Leadership Failure
What signs does one look for to spot a market top? How do you know you are at an inflection point? When does a trader know to start fading the trend. Analyzing leadership is the key.
Among the leadership stocks of 2018, Amazon Netflix and Microsoft are standouts. They have single handedly accounted for over 70% of the advance of the S&P 500 this year, a fact not lost on most money managers. Active managers are usually value biased - overweight the lagging financials and underweight expensive growth stocks like $AMZN. Not a bonus enhancing strategy. But they are unlikely to panic into the momentum trade in the fourth quarter.
So yesterday's market action following the highly touted USMCA agreement was instructive. A pathetic morning rally failed to advance throughout the day. The close was disappointing given the 'good' news of a trade deal. By day's end, Magna, a company that stood to lose on a failure to get a deal done, was up a statistically insignificant 3%. And how pathetic is $BNS, the most NAFTA sensitive bank? Today it is down again on rate hike fears.
What is wrong with the market that it can't rally big an good news? Is it out of gas?
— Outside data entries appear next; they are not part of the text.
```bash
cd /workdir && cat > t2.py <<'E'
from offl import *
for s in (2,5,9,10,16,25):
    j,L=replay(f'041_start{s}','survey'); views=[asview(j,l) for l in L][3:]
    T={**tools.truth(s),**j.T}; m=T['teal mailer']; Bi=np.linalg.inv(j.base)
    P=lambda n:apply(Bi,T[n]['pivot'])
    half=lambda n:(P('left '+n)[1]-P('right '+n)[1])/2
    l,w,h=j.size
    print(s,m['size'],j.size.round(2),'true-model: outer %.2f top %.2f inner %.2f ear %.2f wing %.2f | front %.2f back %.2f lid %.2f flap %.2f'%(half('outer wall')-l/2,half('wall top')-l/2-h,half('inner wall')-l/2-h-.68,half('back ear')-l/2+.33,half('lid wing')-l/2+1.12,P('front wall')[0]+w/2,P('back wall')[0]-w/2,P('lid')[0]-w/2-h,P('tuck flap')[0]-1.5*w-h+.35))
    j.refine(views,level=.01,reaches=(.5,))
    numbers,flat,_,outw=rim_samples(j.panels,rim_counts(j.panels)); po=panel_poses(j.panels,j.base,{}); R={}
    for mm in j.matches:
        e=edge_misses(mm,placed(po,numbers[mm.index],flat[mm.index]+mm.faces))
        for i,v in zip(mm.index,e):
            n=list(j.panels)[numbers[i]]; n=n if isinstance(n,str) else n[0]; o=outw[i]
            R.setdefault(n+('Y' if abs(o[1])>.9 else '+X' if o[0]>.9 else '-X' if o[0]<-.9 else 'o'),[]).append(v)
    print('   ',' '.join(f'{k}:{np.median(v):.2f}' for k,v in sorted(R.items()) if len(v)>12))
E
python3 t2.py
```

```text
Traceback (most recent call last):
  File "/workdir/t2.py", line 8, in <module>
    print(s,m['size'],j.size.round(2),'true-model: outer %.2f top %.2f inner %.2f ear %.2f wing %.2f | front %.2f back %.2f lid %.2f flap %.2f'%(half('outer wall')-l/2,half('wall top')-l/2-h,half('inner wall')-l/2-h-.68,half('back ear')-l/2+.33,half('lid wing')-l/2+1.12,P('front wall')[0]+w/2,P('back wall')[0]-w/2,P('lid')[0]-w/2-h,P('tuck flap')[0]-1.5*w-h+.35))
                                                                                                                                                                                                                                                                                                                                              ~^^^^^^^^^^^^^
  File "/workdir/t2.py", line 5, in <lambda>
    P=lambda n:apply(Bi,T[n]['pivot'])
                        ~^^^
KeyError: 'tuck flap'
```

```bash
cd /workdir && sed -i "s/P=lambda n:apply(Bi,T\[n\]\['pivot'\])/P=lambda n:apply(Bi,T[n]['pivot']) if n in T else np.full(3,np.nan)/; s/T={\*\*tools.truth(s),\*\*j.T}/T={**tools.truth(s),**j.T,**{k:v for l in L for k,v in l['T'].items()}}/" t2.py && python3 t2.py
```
We come into this morning with news that Amazon has proposed to raise wages, presumably to blunt criticism from those concerned by rising income disparity. Bezos, the world's richest man, has recently had a bullseye pinned on his back from Democrats and Republicans alike due to his high profile and pointed political views. No wonder he preemptively handed his labour force an early Christmas bonus.
But does that mean the Amazon prime subscription rate will similarly rise - generating a spurt to cost-push inflation? No, they already did that earlier this year and a second hike would create huge consumer backlash. Inflation surges cannot come from increased costs in the hyper-competitive retail world of today. Amazon will have to eat the increase as it tries hard to attract much-needed workers. Cue the negative estimate revision. The stock could be losing leadership.
And on top of rising labour costs we can add a major increase in energy costs, courtesy Trump's Iran policy. In advance of the increased sanctions on trade with Iran, Oil buyers are trying to rebuild stocks in front of the seasonal demand increase from colder weather. This temporary demand has pushed futures prices and emboldened the permanently bullish "spec trader" pack of hounds.
Longer term, I'm not a believer in the $100 oil world. As I have stated previously, there is lots of $70 oil to go around in the medium term, let alone $85 Brent. As day follows night, it won't be too long before a supply response quashes the current run in oil. The compelling economics of Alberta's stranded crude is a perfect example. Cenovus just signed a major deal to ship oil by rail to the Gulf coast. Even after a C$23 shipping cost they are making money.
An don't for a minute think that China, who already accounts for 25% of Iran exports, won't take all the Iranian crude it can handle. In the escalating trade war with the U.S., this would be a perfect counter-measure for them to employ.
For now, rising oil prices are another earnings headwind. But investors aren't biting. I think the oil stocks are saying the same thing as they fail to confirm the new price highs. (see below)
Oil Stocks Relative to Oil Prices
So Amazon will be the litmus test for the bulls as we head deeper into the uncertainty of the Mid-Term elections, Brexit and China trade issues. If the leadership stock takes a break, the market may follow. Watch the Tuesday at 11 effect today carefully for any clues. - it needs to put on a show today to save the market.
Inter-market action yesterday was also mixed for the bulls. Copper was down. Treasuries are steady, enjoying a risk-off bid from the flight to safety crowd that are reacting negatively to the slow motion blow-up in Italy. The governing Northern League party, pushing to get their 2.4% deficit budget approved, have upped the ante with a go-it-alone currency comment.
Rotation to value stocks is just not happening without a correction. The banks are acting poorly, never a healthy sign. For them, the ever-flattening yield curve is rock that is getting increasingly hard for them to push up the hill. Commodity stocks are similarly moribund.
Fresh leadership, sorely needed, seems perversely far away after yesterday's Pyrrhic victory by the Trump trade team. As they turn their sights on China, more economic bad news awaits companies like Walmart, Boeing and Caterpillar, some of the major leadership stocks of 2018.
Lead, follow or get out of the way someone once said.
I'm still out of the way of this bull market.
Risk Model: 3/5 - Risk On
Although still in risk on territory, the model is now highly vulnerable to a risk-off shock. Should anything upset the apple cart, the 3 month Vix and copper gold ratio would reverse negatively creating an instant risk-off signal.
Rather than stay with the model, as I have most of the past three months I am sitting on the sidelines awaiting a corrective phase. The key element
of sentiment - AAII Bull/Bear is still negative, reflecting a cautious investor base. The low volumes are getting scary.
The large equity inflows of September, somewhat related to the reconstruction of the GICS index groups, are now behind us. The low volatility we have experienced seems like a beach ball held under water, just waiting to react. I'm on black swan watch now.